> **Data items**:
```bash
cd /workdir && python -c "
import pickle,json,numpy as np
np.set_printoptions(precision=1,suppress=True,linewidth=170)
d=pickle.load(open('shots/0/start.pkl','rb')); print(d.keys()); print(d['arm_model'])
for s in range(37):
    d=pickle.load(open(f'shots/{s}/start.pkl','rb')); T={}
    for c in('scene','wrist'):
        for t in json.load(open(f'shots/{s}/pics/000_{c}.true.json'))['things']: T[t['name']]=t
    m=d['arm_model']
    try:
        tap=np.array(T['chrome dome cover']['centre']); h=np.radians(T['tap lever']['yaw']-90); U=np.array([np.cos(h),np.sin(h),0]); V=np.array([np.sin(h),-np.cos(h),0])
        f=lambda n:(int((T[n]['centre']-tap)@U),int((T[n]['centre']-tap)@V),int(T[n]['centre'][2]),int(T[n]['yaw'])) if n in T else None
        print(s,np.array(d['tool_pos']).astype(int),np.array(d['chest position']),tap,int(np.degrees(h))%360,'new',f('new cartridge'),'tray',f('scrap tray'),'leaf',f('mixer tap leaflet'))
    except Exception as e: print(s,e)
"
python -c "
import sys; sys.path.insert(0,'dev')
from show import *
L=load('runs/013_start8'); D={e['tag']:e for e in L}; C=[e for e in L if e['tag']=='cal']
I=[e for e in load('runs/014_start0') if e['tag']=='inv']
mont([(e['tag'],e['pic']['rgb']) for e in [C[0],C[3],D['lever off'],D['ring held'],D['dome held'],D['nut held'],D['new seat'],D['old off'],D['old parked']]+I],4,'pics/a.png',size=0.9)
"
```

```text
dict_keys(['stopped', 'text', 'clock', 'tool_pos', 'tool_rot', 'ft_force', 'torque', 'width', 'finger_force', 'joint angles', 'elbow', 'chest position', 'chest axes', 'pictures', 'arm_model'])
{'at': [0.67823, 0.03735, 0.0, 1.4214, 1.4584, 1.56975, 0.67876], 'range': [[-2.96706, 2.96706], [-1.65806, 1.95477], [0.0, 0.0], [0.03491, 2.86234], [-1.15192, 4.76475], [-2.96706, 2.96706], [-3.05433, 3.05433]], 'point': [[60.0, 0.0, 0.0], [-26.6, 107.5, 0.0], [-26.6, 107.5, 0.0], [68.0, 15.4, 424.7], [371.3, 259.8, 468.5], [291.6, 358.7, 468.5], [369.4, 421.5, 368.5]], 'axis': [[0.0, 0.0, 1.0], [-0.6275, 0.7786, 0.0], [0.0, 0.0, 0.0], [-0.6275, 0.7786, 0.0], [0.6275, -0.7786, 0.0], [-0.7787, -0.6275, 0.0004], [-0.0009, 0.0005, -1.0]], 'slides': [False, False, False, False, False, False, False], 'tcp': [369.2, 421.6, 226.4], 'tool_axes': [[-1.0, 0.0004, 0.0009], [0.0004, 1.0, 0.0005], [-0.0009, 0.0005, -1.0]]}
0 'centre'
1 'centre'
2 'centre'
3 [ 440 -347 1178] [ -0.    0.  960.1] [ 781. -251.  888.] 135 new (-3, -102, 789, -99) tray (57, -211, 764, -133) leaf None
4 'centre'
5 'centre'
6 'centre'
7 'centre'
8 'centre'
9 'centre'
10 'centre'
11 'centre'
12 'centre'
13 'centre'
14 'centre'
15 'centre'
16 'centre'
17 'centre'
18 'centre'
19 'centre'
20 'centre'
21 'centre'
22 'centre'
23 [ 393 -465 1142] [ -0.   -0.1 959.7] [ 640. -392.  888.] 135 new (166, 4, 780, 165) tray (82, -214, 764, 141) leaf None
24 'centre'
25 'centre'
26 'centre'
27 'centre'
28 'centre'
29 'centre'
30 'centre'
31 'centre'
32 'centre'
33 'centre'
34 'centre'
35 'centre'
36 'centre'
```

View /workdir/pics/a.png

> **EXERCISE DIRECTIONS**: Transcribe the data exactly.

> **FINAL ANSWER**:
```bash
cd /workdir && python -c "
import pickle,json,numpy as np
np.set_printoptions(precision=1,suppress=True,linewidth=170)
d=pickle.load(open('shots/0/start.pkl','rb')); print(d.keys()); print(d['arm_model'])
for s in range(37):
    d=pickle.load(open(f'shots/{s}/start.pkl','rb')); T={}
    for c in('scene','wrist'):
        for t in json.load(open(f'shots/{s}/pics/000_{c}.true.json'))['things']: T[t['name']]=t
    m=d['arm_model']
    try:
        tap=np.array(T['chrome dome cover']['centre']); h=np.radians(T['tap lever']['yaw']-90); U=np.array([np.cos(h),np.sin(h),0]); V=np.array([np.sin(h),-np.cos(h),0])
        f=lambda n:(int((T[n]['centre']-tap)@U),int((T[n]['centre']-tap)@V),int(T[n]['centre'][2]),int(T[n]['yaw'])) if n in T else None
        print(s,np.array(d['tool_pos']).astype(int),np.array(d['chest position']),tap,int(np.degrees(h))%360,'new',f('new cartridge'),'tray',f('scrap tray'),'leaf',f('mixer tap leaflet'))
    except Exception as e: print(s,e)
"
python -c "
import sys; sys.path.insert(0,'dev')
from show import *
L=load('runs/013_start8'); D={e['tag']:e for e in L}; C=[e for e in L if e['tag']=='cal']
I=[e for e in load('runs/014_start0') if e['tag']=='inv']
mont([(e['tag'],e['pic']['rgb']) for e in [C[0],C[3],D['lever off'],D['ring held'],D['dome held'],D['nut held'],D['new seat'],D['old off'],D['old parked']]+I],4,'pics/a.png',size=0.9)
"
```

```text
dict_keys(['stopped', 'text', 'clock', 'tool_pos', 'tool_rot', 'ft_force', 'torque', 'width', 'finger_force', 'joint angles', 'elbow', 'chest position', 'chest axes', 'pictures', 'arm_model'])
{'at': [0.67823, 0.03735, 0.0, 1.4214, 1.4584, 1.56975, 0.67876], 'range': [[-2.96706, 2.96706], [-1.65806, 1.95477], [0.0, 0.0], [0.03491, 2.86234], [-1.15192, 4.76475], [-2.96706, 2.96706], [-3.05433, 3.05433]], 'point': [[60.0, 0.0, 0.0], [-26.6, 107.5, 0.0], [-26.6, 107.5, 0.0], [68.0, 15.4, 424.7], [371.3, 259.8, 468.5], [291.6, 358.7, 468.5], [369.4, 421.5, 368.5]], 'axis': [[0.0, 0.0, 1.0], [-0.6275, 0.7786, 0.0], [0.0, 0.0, 0.0], [-0.6275, 0.7786, 0.0], [0.6275, -0.7786, 0.0], [-0.7787, -0.6275, 0.0004], [-0.0009, 0.0005, -1.0]], 'slides': [False, False, False, False, False, False, False], 'tcp': [369.2, 421.6, 226.4], 'tool_axes': [[-1.0, 0.0004, 0.0009], [0.0004, 1.0, 0.0005], [-0.0009, 0.0005, -1.0]]}
0 'centre'
1 'centre'
2 'centre'
3 [ 440 -347 1178] [ -0.    0.  960.1] [ 781. -251.  888.] 135 new (-3, -102, 789, -99) tray (57, -211, 764, -133) leaf None
4 'centre'
5 'centre'
6 'centre'
7 'centre'
8 'centre'
9 'centre'
10 'centre'
11 'centre'
12 'centre'
13 'centre'
14 'centre'
15 'centre'
16 'centre'
17 'centre'
18 'centre'
19 'centre'
20 'centre'
21 'centre'
22 'centre'
23 [ 393 -465 1142] [ -0.   -0.1 959.7] [ 640. -392.  888.] 135 new (166, 4, 780, 165) tray (82, -214, 764, 141) leaf None
24 'centre'
25 'centre'
26 'centre'
27 'centre'
28 'centre'
29 'centre'
30 'centre'
31 'centre'
32 'centre'
33 'centre'
34 'centre'
35 'centre'
36 'centre'
```

View /workdir/pics/a.png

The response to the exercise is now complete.